Building a minimum viable product (MVP) with just enough features to be usable by the client has become a popular and efficient way to validate an idea.

Company-X designed and built an MVP version of the Waikato Expressway Testing Application (WETA) for City Edge Alliance in under a week, before spending just under three months refining the end product.

“You can completely refactor what you started with,” Hughes said.

“You don’t have to do these big-think waterfall projects. You can start with something and if you do it right, that sets the basis going forward. That completely changed the game.”

New toolset helps business start-up support

Before the advent of cloud services, like Amazon Web Services, start-ups needed to buy a lot of hardware and the costs were huge.

“You had to go and buy or lease all this infrastructure so that you could put your app on it,” Hallett said.

“Now you spin up a virtual machine instance, or you build your application serverless . . . you don’t even need servers. You can build in a serverless environment which is elastic.”

The elasticity of a serverless environment makes projects scalable, with start-ups able to dynamically increase and decrease resources based on requirements.

The introduction of follow the sun servers, delivering minimal lag time, was also a game changer.

“With Amazon Web Services you just click a button and say where your application is housed to move around the globe, so that it’s close to where the users are awake,” Hughes enthused.

“Crazy stuff like that was not available 10 years ago.”

“Amazon is the thought leader in this space, and also the tech leader,” Hallett added. “To think they started building this to provide the infrastructure for their own online bookstore. They built this because they saw it as necessary for their own ecommerce solutions.”

“Those things have enabled a substantially different approach all the way up. Start-ups can begin without much venture capital because they don’t need big severs and data centres, or have the big costs that come with those things,” Hughes said.

The adoption of Apple, Google and Microsoft App Stores around the world, means software no longer needs to be shrink-wrapped and shipped to a reseller, as apps are easily delivered electronically to their markets.

“You used to need a huge marketing campaign, but now you can publish apps in the app store that aren’t advertised but are accessible to users. You can just tap a button on a website and the app is on your device,” Hallett said.

“These are technical things that are way below the radar of investment companies and founders, but they have profoundly changed the game,” Hughes said. “All of that reduces your investment, that increases the number of people that can play, a lot greater catchment of innovators to actually get as far as getting something out there, instead of getting stumped on how to pull that together.”

Better access to funding and new tools meant the creatives of the world could afford to explore their ideas earlier.

“University graduates can get together and just start building an idea and see if it’s going to work because they have got distribution channels and they have got scale from all of these services,” Hallett said.

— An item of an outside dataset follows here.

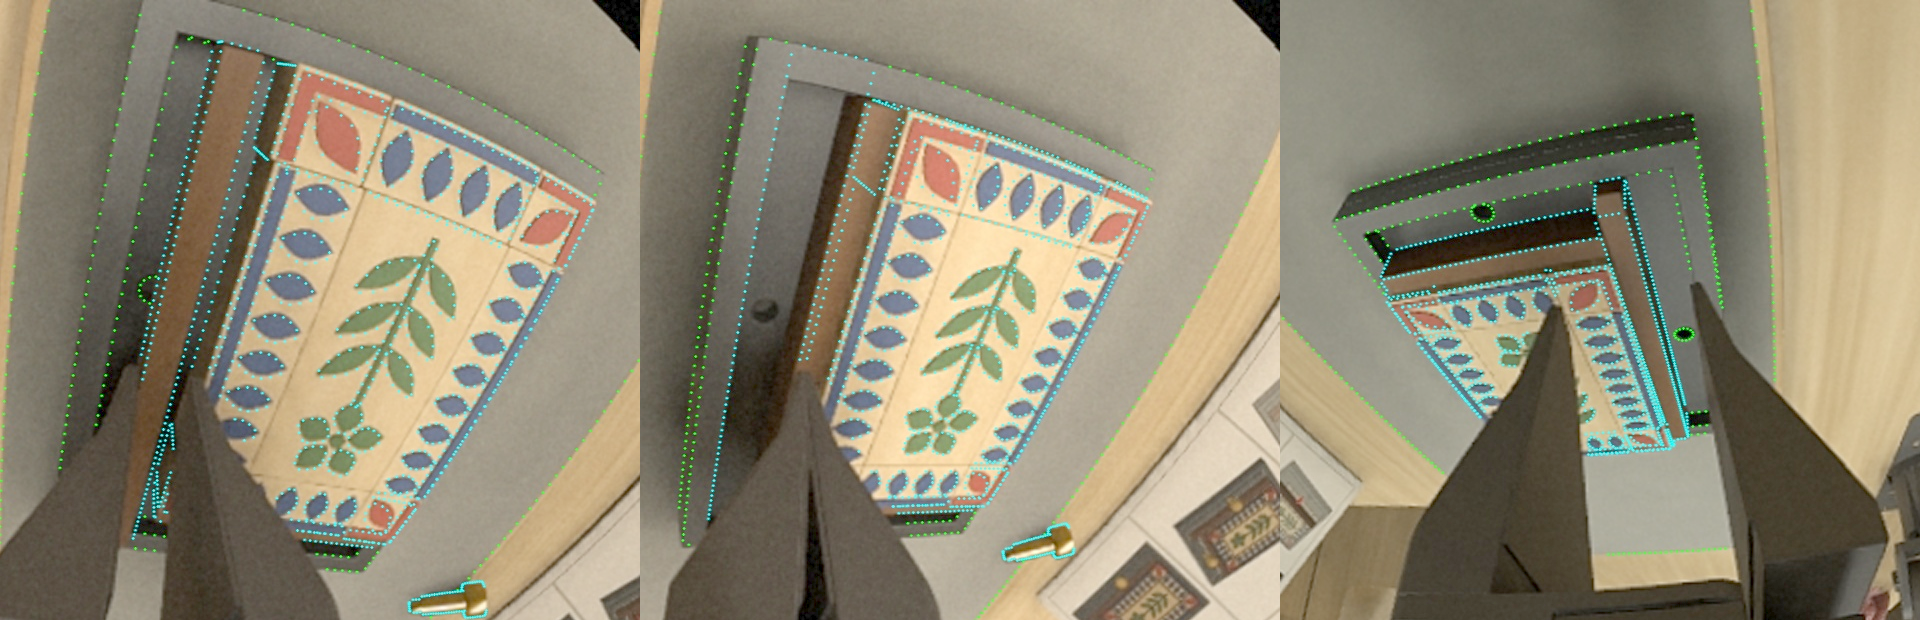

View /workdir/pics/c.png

“In the past you rarely saw graduates able to do this. It’s always they have had a job in Silicon Valley or somewhere else and they have made some money for the company and gone back and done it whereas now, actually, they can come straight out of college, give it a crack, and use the knowledge they’ve obtained in their doctorate.”

The domestic ICT skills shortage is amplified by big tech sucking up the talent.

“In the last 10 to 15 years the likes of Amazon and Google have become talent vacuums of really high-level New Zealand graduates,” Hughes said.

“The best ones disappear overseas,” Hallett agreed. “In the last year, with the COVID-19 pandemic, there’ve been a lot more graduates sticking around in New Zealand. We were augmenting the Company-X team with skilled migrants, whereas now we are hiring more local talent."